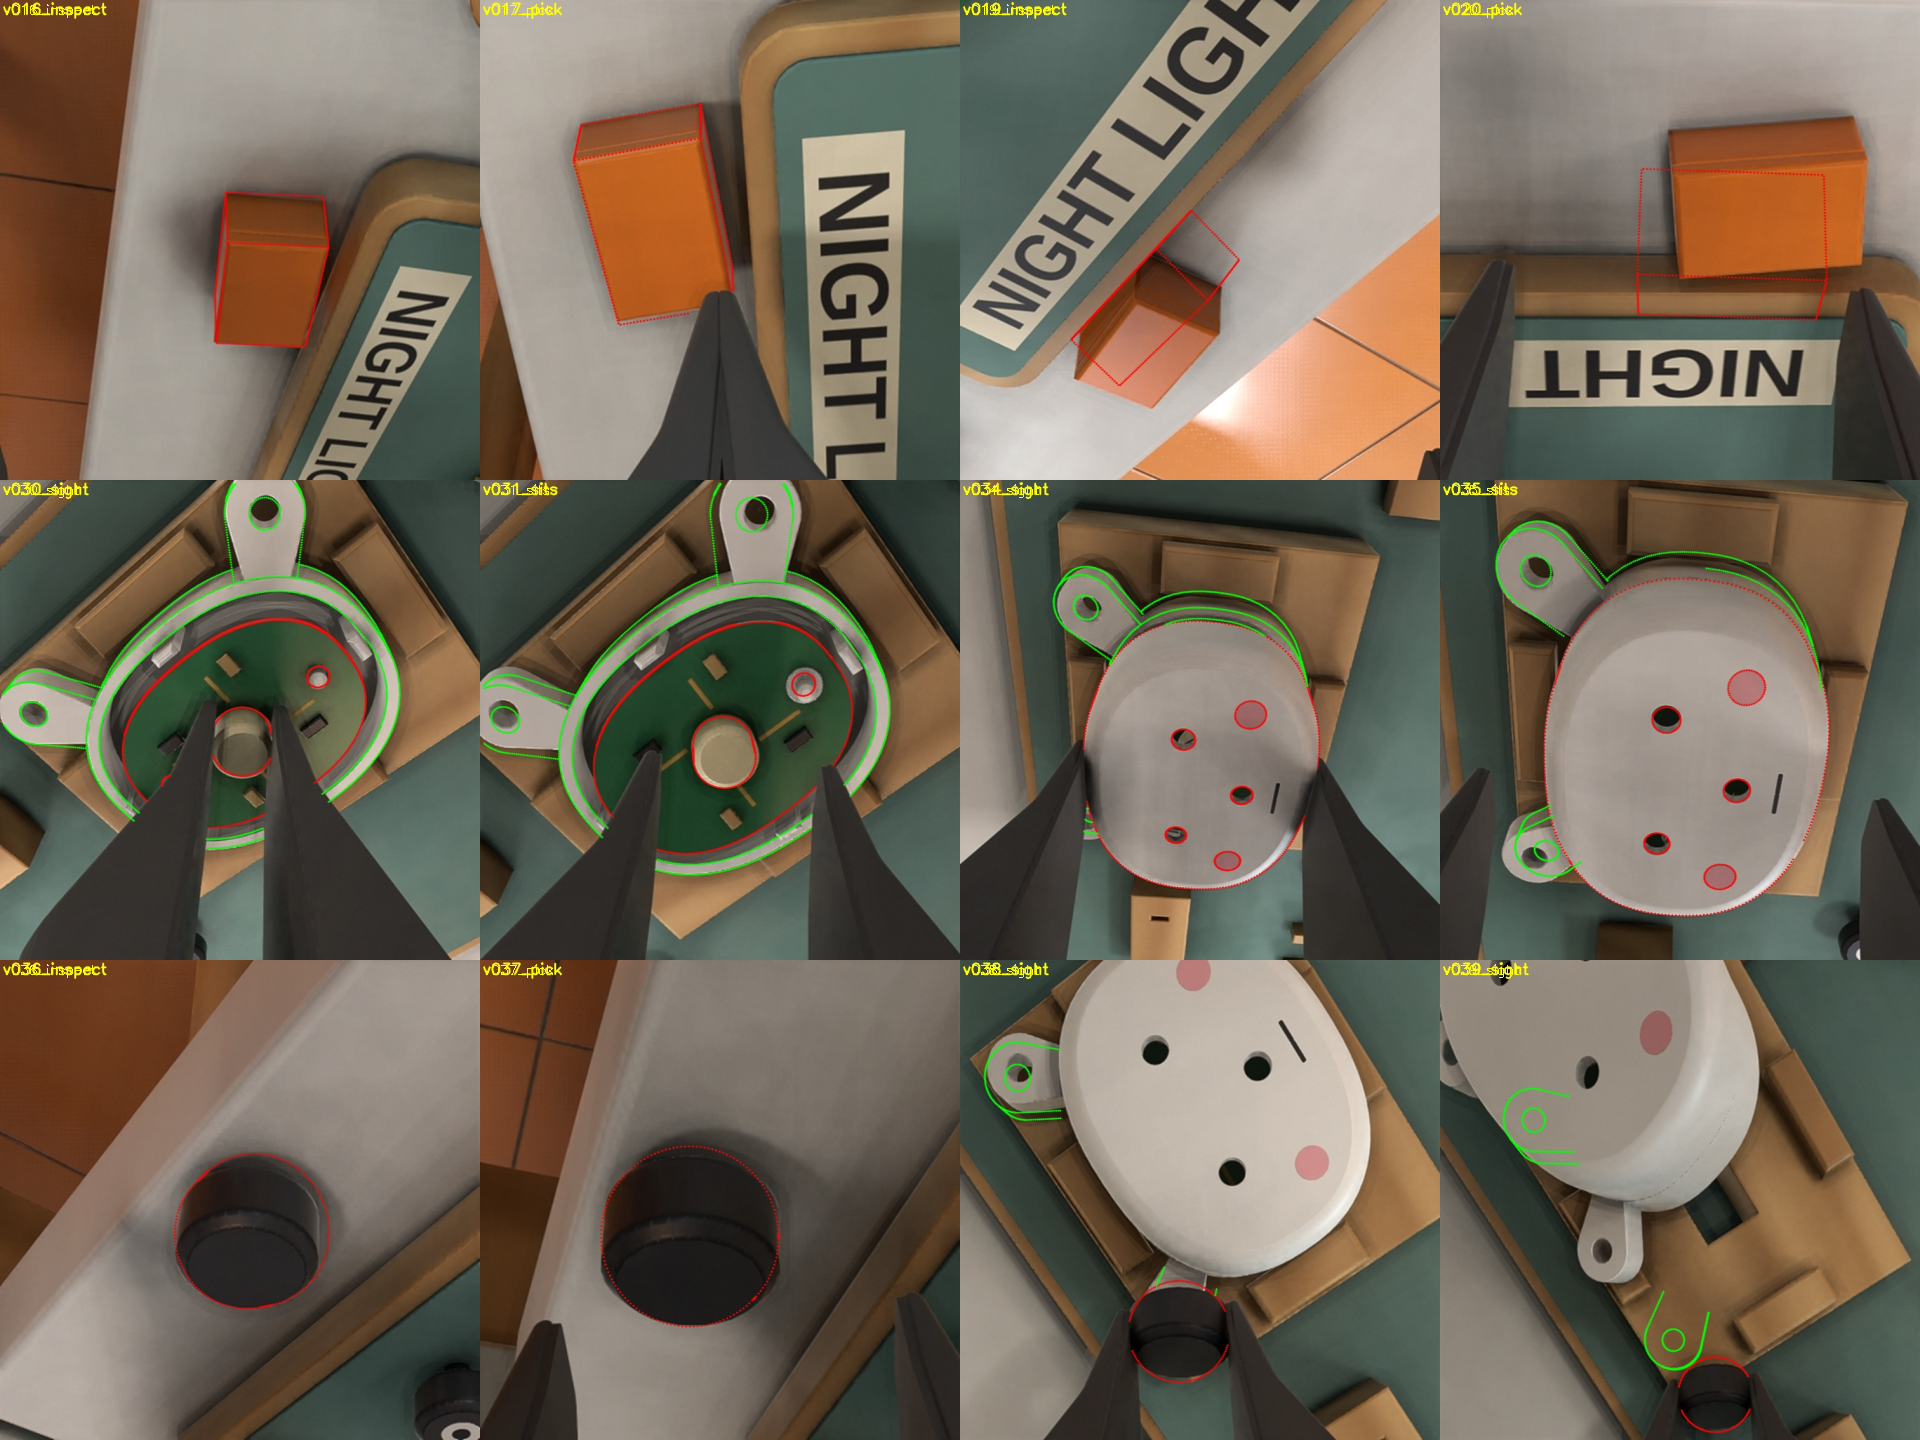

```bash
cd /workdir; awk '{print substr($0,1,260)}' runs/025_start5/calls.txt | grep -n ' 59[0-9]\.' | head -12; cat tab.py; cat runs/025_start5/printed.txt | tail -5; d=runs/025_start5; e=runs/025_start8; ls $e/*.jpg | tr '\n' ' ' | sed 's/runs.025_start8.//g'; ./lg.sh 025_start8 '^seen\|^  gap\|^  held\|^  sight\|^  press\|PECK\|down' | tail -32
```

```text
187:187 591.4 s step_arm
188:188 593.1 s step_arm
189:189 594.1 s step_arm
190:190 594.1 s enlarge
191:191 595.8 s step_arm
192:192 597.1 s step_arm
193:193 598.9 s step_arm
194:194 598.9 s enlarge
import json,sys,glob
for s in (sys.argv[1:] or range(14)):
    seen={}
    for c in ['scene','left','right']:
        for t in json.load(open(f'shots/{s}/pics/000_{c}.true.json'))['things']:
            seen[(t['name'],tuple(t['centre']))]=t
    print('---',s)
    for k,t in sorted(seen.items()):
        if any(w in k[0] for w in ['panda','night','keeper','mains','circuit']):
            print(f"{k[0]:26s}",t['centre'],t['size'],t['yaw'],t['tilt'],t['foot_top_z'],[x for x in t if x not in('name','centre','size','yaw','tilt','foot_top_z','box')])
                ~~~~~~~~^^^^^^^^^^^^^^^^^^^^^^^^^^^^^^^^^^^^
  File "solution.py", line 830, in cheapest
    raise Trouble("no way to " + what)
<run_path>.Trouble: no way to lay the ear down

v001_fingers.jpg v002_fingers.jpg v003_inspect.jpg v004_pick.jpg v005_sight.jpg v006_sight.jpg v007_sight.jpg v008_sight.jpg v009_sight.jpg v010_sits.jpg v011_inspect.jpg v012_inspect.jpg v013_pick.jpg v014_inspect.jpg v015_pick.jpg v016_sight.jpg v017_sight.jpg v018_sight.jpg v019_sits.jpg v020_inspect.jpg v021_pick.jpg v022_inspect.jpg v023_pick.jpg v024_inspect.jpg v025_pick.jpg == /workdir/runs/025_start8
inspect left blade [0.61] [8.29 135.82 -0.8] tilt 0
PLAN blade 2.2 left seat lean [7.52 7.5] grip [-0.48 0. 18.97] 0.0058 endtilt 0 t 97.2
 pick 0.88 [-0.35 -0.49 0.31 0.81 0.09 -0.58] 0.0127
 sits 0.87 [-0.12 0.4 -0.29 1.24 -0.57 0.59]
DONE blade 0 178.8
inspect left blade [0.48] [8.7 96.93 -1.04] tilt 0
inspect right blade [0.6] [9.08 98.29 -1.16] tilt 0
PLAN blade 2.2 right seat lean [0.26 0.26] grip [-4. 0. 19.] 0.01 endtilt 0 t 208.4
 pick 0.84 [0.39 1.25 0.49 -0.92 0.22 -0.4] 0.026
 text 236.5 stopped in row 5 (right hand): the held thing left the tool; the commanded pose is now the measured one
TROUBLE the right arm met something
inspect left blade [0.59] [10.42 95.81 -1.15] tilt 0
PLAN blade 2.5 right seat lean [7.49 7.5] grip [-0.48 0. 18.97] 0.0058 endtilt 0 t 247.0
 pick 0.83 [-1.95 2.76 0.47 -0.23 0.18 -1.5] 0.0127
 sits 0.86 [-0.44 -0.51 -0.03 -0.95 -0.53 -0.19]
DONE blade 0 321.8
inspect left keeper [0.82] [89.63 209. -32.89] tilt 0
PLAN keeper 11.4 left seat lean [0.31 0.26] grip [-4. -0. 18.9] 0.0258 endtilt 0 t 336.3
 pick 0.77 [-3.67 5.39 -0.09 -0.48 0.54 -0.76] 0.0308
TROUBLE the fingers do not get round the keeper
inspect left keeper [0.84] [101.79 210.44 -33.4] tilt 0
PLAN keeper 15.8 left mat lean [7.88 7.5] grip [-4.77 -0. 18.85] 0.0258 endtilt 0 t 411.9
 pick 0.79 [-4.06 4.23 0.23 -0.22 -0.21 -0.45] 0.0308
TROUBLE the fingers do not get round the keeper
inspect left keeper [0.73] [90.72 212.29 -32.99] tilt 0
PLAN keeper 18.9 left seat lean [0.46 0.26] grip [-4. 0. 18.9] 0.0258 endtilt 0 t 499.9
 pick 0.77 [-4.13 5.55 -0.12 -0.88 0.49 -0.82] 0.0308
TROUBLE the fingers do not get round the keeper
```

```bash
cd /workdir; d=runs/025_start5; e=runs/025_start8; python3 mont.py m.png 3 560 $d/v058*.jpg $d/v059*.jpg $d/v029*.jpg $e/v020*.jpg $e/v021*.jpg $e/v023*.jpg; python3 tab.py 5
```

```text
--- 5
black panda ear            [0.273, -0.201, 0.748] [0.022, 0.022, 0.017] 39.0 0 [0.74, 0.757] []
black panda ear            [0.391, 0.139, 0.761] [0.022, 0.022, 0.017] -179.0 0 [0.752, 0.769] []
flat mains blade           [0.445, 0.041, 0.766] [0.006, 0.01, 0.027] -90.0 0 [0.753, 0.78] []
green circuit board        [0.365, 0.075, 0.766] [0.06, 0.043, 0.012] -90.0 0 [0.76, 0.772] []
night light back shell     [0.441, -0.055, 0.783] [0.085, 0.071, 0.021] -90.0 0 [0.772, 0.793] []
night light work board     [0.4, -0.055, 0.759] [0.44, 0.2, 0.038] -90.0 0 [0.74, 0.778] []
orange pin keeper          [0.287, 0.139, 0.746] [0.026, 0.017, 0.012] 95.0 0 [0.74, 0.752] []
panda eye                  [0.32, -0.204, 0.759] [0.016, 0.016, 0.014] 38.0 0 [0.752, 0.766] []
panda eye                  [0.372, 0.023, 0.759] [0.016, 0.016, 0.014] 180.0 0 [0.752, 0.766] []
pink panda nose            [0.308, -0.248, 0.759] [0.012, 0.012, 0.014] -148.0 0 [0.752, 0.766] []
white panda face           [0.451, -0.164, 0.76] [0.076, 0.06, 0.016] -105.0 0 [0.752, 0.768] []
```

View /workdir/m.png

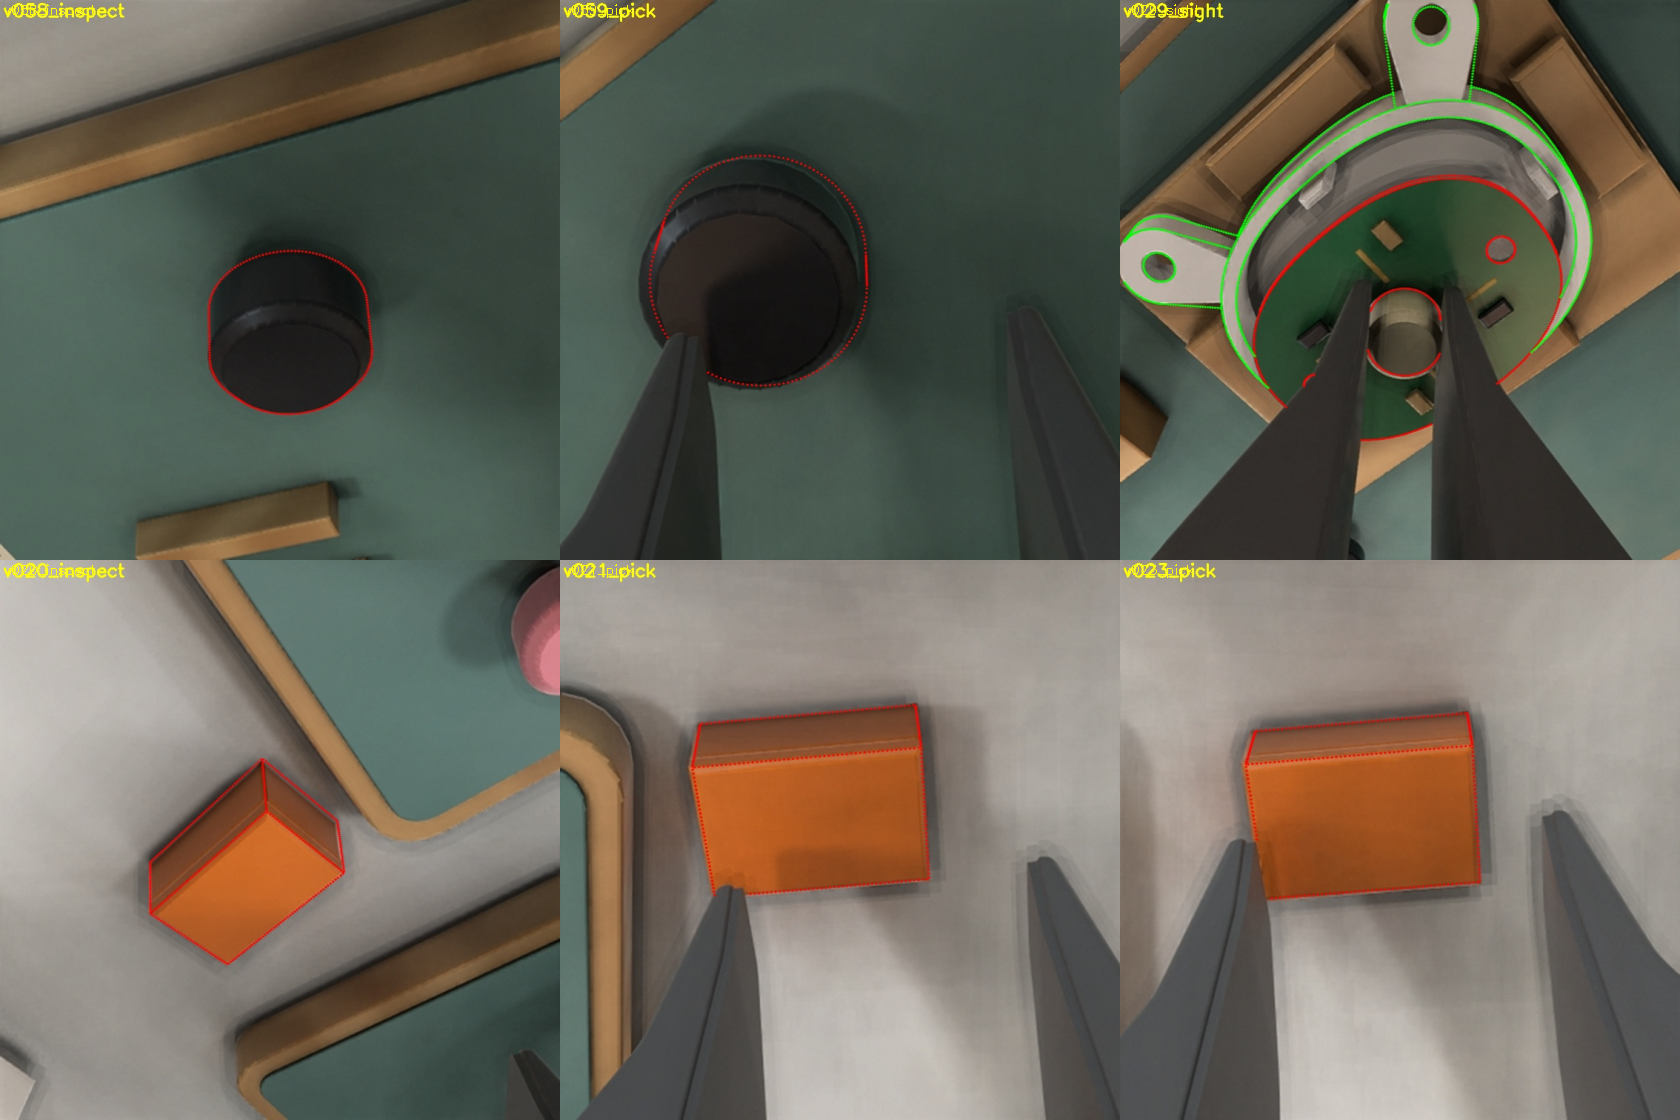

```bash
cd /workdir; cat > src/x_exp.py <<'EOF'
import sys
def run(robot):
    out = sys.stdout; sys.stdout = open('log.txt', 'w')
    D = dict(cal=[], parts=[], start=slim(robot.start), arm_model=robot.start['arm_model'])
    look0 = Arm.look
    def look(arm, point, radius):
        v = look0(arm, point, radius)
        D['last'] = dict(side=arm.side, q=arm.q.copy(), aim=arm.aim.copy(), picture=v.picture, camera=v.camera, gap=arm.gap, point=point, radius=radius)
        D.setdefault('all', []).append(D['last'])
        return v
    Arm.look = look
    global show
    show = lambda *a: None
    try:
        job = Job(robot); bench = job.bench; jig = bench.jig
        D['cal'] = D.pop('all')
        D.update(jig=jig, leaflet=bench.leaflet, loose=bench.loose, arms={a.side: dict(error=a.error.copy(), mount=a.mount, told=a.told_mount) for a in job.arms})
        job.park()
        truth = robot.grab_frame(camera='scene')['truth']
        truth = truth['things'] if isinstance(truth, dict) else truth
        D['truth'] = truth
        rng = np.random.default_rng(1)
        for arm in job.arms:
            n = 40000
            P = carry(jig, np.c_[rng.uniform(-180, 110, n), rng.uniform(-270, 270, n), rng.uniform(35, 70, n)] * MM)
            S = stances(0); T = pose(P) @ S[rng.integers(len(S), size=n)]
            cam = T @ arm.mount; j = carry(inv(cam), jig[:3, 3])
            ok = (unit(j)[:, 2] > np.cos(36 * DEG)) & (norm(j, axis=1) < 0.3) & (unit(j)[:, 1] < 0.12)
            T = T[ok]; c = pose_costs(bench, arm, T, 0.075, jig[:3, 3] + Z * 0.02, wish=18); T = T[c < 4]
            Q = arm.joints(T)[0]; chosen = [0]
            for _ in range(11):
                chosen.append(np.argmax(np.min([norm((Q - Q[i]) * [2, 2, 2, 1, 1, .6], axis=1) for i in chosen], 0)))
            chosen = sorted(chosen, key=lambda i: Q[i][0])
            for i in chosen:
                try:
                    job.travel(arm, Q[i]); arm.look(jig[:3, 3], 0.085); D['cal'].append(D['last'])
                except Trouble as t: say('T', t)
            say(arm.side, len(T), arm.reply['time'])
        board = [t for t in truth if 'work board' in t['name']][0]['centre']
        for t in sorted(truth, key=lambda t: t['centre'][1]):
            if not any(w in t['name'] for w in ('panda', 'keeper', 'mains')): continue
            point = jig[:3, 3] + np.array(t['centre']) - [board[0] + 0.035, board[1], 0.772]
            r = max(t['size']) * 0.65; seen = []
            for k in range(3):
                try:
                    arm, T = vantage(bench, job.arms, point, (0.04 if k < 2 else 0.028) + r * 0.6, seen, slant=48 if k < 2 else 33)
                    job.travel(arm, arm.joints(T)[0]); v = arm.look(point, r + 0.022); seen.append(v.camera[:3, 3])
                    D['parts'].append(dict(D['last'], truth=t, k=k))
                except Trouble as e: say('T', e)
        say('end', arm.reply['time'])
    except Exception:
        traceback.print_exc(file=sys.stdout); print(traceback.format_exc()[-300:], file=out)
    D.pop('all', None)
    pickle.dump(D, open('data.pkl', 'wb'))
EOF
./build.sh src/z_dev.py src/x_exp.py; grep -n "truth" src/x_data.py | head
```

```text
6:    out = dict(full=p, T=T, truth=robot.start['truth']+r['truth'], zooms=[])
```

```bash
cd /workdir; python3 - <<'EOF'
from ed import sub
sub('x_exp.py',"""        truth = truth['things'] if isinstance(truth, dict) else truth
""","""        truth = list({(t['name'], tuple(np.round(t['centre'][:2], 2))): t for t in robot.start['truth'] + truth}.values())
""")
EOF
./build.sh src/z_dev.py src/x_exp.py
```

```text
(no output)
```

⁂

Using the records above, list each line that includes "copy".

        D['last'] = dict(side=arm.side, q=arm.q.copy(), aim=arm.aim.copy(), picture=v.picture, camera=v.camera, gap=arm.gap, point=point, radius=radius)
        D.update(jig=jig, leaflet=bench.leaflet, loose=bench.loose, arms={a.side: dict(error=a.error.copy(), mount=a.mount, told=a.told_mount) for a in job.arms})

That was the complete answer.